I have read that from Spark 2.4 it would be possible to apply flatten directly on the concatenation of the columns. Something like this:

df.withColumn("concatenation", flatten(array($"colArrayMap1", $"colArrayMap2")))

However I am still with Spark 2.2, so I need to use a udf for that. This is what I wrote:

def flatten_collection(arr: Array[Array[Map[String,String]]]) = {
    if(arr == null)
        null
    else
        arr.flatten
}
  
val flatten_collection_udf = udf(flatten_collection _)

df.withColumn("concatenation", array($"colArrayMap1", $"colArrayMap2")).withColumn("concatenation", flatten_collection_udf($"concatenation")).show(false)
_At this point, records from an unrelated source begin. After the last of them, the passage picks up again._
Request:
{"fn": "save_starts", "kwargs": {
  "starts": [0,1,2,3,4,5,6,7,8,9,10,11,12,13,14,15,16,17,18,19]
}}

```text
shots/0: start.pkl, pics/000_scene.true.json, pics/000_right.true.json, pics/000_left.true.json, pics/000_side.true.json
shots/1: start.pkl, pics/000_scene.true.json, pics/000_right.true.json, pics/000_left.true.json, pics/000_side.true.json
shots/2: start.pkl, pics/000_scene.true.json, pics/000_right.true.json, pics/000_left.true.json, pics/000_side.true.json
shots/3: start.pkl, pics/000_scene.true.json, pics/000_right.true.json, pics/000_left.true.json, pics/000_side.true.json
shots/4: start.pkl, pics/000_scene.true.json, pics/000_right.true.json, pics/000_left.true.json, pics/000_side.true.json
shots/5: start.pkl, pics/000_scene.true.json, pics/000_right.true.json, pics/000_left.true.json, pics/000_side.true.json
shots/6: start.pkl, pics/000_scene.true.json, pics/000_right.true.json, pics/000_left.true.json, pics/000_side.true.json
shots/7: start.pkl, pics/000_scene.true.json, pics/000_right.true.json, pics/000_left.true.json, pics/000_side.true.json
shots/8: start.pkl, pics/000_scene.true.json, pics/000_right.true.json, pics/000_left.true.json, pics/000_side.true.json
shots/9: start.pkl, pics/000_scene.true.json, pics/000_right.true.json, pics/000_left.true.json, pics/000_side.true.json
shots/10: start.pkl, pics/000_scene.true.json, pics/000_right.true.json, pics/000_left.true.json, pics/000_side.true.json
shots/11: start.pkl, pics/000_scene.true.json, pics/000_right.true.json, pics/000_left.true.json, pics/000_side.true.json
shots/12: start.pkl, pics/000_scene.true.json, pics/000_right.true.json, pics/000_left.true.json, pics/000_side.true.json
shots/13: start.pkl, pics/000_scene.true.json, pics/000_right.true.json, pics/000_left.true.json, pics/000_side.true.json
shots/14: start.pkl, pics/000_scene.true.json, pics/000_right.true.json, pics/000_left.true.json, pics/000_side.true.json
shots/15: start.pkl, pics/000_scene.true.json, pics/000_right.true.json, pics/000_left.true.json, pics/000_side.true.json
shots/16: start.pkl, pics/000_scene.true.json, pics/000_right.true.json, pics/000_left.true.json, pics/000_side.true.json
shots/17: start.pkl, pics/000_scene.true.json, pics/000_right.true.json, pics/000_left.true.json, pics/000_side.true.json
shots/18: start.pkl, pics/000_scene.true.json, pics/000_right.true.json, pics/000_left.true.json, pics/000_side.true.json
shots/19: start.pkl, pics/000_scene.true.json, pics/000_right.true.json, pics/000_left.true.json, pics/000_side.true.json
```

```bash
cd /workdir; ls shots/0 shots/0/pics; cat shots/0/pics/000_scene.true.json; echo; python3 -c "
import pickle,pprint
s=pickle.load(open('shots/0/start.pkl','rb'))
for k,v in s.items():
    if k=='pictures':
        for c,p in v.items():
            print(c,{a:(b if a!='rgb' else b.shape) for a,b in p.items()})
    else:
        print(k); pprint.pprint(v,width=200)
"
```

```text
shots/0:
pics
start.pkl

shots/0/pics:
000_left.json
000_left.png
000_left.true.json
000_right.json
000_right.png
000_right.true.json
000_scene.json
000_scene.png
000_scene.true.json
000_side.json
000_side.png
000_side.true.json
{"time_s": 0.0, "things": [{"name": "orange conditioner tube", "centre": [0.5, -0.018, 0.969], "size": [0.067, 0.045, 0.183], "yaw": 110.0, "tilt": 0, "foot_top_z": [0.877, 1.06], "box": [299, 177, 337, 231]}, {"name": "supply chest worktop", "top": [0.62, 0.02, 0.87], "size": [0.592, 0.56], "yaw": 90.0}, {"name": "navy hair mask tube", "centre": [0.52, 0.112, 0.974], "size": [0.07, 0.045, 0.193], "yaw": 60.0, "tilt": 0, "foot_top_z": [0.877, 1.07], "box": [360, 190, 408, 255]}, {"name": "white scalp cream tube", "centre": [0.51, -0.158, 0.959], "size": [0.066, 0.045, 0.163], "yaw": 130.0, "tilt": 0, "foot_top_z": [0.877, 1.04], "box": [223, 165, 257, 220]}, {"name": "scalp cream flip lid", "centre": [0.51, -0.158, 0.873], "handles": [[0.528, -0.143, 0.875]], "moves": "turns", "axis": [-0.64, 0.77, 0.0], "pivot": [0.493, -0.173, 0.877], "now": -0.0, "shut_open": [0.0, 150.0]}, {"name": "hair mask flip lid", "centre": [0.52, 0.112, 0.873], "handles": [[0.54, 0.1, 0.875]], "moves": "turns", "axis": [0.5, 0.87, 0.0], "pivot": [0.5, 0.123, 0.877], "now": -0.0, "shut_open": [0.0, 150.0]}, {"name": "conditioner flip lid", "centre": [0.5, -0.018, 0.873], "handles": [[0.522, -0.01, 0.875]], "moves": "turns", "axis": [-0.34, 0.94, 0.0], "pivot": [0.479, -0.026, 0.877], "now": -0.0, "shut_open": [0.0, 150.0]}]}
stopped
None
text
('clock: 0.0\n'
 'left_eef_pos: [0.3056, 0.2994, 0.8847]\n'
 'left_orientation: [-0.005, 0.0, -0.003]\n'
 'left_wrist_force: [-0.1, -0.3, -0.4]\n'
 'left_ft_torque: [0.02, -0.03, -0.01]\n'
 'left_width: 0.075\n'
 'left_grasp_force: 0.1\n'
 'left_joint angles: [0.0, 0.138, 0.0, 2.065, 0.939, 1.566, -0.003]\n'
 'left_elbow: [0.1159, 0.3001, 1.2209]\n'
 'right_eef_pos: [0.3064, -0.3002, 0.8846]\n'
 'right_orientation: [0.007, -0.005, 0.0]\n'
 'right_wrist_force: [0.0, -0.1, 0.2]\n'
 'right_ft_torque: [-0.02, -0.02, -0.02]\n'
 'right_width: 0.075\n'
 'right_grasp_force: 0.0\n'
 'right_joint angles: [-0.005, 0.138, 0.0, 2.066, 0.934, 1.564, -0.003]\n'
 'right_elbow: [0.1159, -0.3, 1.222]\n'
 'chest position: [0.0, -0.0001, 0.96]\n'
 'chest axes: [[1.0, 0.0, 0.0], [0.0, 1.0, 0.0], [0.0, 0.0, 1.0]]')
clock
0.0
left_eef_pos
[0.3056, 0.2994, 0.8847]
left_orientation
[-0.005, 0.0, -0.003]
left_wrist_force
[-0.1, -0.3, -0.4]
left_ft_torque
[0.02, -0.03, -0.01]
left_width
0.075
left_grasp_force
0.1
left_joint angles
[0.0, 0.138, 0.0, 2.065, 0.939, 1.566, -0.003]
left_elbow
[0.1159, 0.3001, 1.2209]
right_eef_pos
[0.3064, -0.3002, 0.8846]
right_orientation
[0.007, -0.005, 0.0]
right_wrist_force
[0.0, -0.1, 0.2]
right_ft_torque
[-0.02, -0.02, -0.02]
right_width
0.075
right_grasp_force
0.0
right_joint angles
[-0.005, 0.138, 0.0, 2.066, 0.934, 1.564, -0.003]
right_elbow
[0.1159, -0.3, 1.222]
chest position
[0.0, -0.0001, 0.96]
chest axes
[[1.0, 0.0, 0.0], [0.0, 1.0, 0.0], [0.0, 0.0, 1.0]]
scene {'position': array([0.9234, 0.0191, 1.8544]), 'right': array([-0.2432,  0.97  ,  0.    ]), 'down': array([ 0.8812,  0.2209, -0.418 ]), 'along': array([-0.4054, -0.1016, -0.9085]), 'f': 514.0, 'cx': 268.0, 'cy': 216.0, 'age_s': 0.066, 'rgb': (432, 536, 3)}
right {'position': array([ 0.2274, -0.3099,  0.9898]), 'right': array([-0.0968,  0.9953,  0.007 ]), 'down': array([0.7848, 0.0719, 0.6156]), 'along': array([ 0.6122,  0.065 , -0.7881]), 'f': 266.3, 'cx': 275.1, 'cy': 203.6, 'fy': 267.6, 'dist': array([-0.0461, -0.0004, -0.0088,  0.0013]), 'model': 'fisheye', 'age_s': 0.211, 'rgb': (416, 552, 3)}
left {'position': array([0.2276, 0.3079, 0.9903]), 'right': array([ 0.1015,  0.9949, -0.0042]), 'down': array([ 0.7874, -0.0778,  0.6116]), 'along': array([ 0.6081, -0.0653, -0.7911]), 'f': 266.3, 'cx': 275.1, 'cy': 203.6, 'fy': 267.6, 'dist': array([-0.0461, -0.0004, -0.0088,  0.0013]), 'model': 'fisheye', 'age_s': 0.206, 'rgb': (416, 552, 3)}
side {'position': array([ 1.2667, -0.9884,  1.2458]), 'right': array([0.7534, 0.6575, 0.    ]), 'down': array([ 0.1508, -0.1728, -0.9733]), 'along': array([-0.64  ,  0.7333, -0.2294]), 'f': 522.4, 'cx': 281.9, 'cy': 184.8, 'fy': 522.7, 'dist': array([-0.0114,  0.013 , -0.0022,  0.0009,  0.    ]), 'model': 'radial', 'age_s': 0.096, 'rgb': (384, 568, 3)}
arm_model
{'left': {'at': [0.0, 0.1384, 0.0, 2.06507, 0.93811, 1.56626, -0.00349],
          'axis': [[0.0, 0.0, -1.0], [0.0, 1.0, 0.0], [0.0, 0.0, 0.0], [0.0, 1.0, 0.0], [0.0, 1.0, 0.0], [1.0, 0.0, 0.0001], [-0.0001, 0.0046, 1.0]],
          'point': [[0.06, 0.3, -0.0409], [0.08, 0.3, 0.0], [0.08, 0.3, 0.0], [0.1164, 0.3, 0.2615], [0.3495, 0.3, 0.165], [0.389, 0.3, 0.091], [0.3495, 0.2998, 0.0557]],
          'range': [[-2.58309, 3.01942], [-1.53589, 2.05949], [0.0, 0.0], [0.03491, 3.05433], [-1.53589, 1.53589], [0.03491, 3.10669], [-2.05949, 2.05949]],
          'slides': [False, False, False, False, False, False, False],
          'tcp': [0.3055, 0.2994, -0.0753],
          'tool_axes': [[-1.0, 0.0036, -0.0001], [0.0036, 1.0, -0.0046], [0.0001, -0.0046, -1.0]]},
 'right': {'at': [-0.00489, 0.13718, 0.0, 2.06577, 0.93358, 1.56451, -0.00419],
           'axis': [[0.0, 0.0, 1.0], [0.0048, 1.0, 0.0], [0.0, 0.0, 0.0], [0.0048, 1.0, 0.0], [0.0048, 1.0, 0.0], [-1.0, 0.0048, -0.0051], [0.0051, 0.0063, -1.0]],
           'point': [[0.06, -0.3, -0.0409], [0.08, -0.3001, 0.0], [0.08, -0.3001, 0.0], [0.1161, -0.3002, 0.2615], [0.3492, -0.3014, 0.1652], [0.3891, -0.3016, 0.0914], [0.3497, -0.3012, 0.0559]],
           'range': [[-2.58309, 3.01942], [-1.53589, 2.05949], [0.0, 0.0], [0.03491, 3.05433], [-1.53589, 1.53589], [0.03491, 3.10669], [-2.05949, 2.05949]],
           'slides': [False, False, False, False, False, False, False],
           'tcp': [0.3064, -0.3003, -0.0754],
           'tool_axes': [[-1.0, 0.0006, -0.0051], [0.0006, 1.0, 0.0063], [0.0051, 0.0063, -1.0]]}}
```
But I am getting the following error:

Caused by: org.apache.spark.SparkException: Failed to execute user defined function($anonfun$1: (array<array<map<string,string>>>) => array<map<string,string>>)
  at org.apache.spark.sql.catalyst.expressions.GeneratedClass$GeneratedIterator.processNext(Unknown Source)
  at org.apache.spark.sql.execution.BufferedRowIterator.hasNext(BufferedRowIterator.java:43)
  at org.apache.spark.sql.execution.WholeStageCodegenExec$$anonfun$8$$anon$1.hasNext(WholeStageCodegenExec.scala:395)
  at org.apache.spark.sql.execution.SparkPlan$$anonfun$2.apply(SparkPlan.scala:234)
  at org.apache.spark.sql.execution.SparkPlan$$anonfun$2.apply(SparkPlan.scala:228)
  at org.apache.spark.rdd.RDD$$anonfun$mapPartitionsInternal$1$$anonfun$apply$25.apply(RDD.scala:835)
  at org.apache.spark.rdd.RDD$$anonfun$mapPartitionsInternal$1$$anonfun$apply$25.apply(RDD.scala:835)
  at org.apache.spark.rdd.MapPartitionsRDD.compute(MapPartitionsRDD.scala:49)
  at org.apache.spark.rdd.RDD.computeOrReadCheckpoint(RDD.scala:323)
  at org.apache.spark.rdd.RDD.iterator(RDD.scala:287)
  at org.apache.spark.scheduler.ResultTask.runTask(ResultTask.scala:87)
  at org.apache.spark.scheduler.Task.run(Task.scala:109)
  at org.apache.spark.executor.Executor$TaskRunner.run(Executor.scala:380)
  at java.util.concurrent.ThreadPoolExecutor.runWorker(ThreadPoolExecutor.java:1142)
  at java.util.concurrent.ThreadPoolExecutor$Worker.run(ThreadPoolExecutor.java:617)
  at java.lang.Thread.run(Thread.java:748)
Caused by: java.lang.ClassCastException: scala.collection.mutable.WrappedArray$ofRef cannot be cast to [[Lscala.collection.immutable.Map;

I assume the cast error is happening in the udf, but why and how to avoid it?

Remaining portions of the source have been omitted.